DepWiGNN: A Depth-wise Graph Neural Network for Multi-hop Spatial Reasoning in Text

• URL: http://arxiv.org/abs/2310.12557v2
• Date: Fri, 8 Mar 2024 14:16:55 GMT
• Title: DepWiGNN: A Depth-wise Graph Neural Network for Multi-hop Spatial Reasoning in Text
• Authors: Shuaiyi Li, Yang Deng, Wai Lam
• Abstract summary: We propose a novel Depth-Wise Graph Neural Network (DepWiGNN) to handle multi-hop spatial reasoning. Specifically, we design a novel node memory scheme and aggregate the information over the depth dimension instead of the breadth dimension of the graph. Experimental results on two challenging multi-hop spatial reasoning datasets show that DepWiGNN outperforms existing spatial reasoning methods.

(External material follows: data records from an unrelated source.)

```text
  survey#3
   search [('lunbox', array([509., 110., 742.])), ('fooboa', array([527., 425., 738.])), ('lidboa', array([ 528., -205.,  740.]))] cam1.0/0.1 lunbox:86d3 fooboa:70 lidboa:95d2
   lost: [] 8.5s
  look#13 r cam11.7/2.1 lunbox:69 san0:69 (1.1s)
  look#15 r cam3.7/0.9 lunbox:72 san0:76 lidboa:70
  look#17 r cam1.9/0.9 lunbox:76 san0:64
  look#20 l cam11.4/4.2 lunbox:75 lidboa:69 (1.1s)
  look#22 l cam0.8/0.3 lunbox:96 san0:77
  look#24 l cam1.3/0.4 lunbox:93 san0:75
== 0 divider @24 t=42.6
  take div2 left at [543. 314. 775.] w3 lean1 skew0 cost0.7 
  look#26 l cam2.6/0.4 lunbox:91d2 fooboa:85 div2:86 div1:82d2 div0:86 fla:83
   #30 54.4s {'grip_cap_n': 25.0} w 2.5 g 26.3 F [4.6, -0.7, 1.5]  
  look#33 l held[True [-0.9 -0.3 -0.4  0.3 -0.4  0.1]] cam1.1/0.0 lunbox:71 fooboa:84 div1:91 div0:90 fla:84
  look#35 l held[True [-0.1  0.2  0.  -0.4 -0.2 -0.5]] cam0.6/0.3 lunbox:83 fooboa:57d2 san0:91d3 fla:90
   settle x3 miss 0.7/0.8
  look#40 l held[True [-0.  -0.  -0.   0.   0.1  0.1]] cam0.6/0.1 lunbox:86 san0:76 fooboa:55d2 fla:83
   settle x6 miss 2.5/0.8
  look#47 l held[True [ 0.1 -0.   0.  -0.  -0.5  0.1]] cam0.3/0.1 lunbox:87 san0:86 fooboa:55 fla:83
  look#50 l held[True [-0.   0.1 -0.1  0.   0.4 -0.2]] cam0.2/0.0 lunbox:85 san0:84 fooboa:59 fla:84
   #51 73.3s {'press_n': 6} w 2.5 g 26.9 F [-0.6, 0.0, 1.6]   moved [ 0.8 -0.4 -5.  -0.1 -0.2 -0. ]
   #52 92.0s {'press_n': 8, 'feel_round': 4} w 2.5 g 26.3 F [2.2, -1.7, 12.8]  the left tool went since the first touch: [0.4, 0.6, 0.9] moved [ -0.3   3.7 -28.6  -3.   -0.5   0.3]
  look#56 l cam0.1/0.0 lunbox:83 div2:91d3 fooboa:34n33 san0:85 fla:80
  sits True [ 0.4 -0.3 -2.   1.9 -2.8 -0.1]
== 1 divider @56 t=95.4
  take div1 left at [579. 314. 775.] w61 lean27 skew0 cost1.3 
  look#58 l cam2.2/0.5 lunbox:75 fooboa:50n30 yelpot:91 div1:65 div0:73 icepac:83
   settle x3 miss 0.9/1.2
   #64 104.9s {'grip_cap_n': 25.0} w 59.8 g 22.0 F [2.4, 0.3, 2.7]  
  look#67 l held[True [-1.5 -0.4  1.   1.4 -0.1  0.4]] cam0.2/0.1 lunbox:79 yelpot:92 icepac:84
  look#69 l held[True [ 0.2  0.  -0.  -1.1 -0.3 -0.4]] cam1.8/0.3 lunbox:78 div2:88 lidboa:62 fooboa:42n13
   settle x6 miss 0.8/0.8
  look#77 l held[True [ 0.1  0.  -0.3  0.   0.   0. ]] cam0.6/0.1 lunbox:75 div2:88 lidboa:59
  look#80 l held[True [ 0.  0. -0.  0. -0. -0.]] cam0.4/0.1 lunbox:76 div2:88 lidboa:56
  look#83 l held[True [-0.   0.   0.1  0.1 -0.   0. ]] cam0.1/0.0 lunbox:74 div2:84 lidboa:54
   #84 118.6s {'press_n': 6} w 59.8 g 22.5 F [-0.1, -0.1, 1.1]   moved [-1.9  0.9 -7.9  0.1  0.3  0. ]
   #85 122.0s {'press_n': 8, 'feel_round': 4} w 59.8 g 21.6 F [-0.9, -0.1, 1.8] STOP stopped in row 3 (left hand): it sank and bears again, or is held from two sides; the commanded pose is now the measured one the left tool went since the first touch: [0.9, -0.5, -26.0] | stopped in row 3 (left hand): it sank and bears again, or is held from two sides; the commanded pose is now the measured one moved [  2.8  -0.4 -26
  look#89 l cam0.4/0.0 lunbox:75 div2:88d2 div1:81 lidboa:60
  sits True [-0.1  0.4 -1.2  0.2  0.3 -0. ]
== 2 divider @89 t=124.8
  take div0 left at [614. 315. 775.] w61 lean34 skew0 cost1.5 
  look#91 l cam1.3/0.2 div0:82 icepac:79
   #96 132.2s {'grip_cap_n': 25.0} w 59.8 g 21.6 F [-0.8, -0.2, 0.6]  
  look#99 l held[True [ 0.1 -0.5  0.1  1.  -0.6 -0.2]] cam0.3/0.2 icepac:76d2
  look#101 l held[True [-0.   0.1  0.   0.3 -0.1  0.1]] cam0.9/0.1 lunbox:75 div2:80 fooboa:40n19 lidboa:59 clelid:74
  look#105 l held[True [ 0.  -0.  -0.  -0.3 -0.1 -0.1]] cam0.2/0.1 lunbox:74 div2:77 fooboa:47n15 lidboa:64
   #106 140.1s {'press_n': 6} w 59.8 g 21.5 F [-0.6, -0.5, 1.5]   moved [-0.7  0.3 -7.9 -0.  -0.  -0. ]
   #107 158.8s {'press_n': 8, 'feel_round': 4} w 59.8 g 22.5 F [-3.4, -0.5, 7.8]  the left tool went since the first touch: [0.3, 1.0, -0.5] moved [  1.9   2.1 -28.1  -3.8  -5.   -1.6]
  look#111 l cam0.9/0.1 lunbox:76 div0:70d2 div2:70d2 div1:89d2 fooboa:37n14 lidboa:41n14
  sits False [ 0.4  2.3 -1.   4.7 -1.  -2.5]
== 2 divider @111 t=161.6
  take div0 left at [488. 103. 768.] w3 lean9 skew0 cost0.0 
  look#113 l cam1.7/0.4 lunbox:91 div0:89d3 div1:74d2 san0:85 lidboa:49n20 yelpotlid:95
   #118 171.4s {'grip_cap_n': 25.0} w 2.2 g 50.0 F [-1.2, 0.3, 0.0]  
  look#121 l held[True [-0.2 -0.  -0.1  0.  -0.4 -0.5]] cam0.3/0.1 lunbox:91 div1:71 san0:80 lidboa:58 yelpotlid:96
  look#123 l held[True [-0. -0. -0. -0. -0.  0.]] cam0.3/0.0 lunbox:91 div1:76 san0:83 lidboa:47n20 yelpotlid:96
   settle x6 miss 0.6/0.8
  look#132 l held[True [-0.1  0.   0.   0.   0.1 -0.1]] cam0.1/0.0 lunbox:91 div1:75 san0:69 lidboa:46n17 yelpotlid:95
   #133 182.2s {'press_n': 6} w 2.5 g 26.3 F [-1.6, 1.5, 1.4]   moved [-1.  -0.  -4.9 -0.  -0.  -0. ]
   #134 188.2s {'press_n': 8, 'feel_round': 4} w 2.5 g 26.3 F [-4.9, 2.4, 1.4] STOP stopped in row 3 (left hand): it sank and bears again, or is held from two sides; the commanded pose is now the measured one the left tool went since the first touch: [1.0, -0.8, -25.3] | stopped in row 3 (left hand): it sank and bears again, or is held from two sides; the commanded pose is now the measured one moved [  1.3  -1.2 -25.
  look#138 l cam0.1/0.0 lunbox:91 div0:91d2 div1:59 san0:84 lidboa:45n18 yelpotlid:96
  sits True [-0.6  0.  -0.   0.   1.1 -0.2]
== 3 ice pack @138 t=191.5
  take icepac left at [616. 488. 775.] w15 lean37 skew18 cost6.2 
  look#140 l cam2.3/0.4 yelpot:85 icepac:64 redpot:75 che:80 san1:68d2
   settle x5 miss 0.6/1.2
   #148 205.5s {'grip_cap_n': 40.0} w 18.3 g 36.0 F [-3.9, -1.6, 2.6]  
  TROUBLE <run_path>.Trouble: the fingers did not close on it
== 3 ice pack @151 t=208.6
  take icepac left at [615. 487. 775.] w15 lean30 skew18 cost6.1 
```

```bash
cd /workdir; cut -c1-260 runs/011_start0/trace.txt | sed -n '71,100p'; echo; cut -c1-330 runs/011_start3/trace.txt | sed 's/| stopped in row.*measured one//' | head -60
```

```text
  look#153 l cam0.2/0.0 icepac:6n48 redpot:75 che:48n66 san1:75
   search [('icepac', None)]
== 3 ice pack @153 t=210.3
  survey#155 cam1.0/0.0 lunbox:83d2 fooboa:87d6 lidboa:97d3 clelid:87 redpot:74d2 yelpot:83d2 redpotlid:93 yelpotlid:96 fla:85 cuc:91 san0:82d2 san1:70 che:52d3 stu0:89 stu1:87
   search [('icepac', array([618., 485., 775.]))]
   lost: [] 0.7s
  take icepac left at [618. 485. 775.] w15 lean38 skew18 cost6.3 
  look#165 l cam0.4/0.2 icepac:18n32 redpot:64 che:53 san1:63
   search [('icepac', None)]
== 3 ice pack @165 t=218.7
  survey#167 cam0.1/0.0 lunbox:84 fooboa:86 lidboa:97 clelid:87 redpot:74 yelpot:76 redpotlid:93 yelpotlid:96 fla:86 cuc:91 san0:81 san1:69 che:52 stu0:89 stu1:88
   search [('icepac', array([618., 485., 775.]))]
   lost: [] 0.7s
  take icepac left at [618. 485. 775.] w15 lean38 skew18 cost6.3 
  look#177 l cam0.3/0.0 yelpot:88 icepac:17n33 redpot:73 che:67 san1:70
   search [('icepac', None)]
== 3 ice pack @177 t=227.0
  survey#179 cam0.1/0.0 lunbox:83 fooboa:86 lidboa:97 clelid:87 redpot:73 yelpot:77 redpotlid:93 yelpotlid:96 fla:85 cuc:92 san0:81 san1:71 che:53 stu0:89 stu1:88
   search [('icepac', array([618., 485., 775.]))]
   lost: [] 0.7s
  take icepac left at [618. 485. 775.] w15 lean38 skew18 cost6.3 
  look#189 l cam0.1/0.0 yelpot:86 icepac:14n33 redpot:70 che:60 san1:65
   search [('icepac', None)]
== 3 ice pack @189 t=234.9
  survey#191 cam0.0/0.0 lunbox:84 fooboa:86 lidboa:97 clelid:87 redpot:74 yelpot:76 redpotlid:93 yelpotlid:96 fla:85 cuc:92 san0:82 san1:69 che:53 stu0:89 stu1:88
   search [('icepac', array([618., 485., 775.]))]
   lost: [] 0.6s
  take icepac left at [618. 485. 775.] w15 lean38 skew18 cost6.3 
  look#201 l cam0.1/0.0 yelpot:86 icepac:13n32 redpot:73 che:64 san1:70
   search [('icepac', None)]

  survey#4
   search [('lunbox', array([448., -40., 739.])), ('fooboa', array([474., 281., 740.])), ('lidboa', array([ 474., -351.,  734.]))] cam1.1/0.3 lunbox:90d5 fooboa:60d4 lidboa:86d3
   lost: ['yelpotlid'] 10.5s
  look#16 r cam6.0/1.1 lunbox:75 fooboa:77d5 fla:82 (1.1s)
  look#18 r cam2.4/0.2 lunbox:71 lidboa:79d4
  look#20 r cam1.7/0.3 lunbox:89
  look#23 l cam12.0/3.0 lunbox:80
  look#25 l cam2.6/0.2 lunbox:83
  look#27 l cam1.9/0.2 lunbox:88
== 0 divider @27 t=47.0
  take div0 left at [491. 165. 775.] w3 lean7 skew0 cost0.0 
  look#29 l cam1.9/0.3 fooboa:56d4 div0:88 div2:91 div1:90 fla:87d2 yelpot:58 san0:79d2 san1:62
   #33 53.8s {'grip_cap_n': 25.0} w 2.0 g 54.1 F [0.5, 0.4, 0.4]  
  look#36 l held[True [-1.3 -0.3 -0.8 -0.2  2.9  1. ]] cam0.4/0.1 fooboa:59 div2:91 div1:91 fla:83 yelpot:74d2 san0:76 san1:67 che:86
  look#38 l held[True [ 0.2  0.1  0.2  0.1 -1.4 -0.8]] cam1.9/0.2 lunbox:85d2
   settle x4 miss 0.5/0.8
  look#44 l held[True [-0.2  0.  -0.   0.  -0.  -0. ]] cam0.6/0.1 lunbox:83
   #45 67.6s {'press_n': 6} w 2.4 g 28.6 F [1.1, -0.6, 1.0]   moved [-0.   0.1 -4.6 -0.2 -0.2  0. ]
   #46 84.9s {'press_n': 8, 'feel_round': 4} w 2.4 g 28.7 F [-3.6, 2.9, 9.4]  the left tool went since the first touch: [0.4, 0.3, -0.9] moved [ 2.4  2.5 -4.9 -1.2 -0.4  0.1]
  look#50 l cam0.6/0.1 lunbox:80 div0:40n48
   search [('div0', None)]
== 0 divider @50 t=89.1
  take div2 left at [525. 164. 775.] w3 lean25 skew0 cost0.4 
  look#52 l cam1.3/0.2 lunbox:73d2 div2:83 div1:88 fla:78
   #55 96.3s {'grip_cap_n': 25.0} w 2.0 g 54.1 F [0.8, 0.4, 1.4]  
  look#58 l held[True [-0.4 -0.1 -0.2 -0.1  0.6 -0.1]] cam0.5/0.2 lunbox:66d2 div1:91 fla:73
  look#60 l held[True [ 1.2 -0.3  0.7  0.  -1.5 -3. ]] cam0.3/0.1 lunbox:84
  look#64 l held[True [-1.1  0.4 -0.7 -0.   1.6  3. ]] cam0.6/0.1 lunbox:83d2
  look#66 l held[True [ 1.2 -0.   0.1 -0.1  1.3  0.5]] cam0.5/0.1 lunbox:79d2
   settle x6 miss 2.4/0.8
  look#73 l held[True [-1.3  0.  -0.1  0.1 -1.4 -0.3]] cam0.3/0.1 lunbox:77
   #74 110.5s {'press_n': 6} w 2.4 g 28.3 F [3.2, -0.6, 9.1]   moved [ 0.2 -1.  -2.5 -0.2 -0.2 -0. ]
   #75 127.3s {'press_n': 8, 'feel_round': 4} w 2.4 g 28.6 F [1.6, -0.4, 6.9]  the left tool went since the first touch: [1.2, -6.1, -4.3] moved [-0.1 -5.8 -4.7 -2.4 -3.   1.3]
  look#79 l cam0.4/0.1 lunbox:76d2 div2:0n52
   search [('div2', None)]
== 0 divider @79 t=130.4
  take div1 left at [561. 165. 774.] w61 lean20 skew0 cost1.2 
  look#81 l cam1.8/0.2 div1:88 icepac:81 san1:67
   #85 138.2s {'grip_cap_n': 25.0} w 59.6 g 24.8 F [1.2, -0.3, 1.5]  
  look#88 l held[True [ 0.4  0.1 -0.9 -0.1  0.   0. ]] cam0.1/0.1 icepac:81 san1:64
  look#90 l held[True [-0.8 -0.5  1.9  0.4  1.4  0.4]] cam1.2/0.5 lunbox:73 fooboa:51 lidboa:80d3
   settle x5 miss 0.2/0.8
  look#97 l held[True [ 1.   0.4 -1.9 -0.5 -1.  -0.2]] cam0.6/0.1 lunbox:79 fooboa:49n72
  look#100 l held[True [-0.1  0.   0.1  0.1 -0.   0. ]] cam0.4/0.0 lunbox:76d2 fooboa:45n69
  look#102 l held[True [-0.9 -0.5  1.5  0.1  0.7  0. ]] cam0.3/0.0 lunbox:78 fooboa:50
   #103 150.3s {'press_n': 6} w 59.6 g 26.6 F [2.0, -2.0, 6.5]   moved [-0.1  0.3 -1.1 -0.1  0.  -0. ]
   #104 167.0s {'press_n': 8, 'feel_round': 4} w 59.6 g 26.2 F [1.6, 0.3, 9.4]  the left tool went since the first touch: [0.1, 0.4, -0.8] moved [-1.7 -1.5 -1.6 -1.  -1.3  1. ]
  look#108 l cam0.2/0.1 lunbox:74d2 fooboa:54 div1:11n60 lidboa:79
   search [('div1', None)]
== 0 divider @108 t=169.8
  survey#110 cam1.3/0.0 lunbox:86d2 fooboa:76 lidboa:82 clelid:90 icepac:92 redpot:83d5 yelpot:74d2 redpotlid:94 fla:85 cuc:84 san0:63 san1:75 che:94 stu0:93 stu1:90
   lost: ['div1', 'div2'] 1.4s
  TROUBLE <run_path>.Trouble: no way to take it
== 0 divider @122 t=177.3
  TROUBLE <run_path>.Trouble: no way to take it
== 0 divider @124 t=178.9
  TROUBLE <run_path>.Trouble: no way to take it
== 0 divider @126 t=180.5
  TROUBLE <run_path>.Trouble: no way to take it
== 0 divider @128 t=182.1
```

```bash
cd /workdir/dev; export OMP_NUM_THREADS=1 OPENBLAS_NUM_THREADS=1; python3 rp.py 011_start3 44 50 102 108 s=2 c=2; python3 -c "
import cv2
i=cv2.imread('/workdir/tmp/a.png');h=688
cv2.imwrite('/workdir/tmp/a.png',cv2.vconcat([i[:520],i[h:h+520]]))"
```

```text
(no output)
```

• Score: 52.699307699505646
• License: http://creativecommons.org/licenses/by/4.0/
• Abstract: Spatial reasoning in text plays a crucial role in various real-world applications. Existing approaches for spatial reasoning typically infer spatial relations from pure text, which overlooks the gap between natural language and symbolic structures. Graph neural networks (GNNs) have showcased exceptional proficiency in inducing and aggregating symbolic structures. However, classical GNNs face challenges in handling multi-hop spatial reasoning due to the over-smoothing issue, i.e., the performance decreases substantially as the number of graph layers increases. To cope with these challenges, we propose a novel Depth-Wise Graph Neural Network (DepWiGNN). Specifically, we design a novel node memory scheme and aggregate the information over the depth dimension instead of the breadth dimension of the graph, which empowers the ability to collect long dependencies without stacking multiple layers. Experimental results on two challenging multi-hop spatial reasoning datasets show that DepWiGNN outperforms existing spatial reasoning methods. The comparisons with the other three GNNs further demonstrate its superiority in capturing long dependency in the graph.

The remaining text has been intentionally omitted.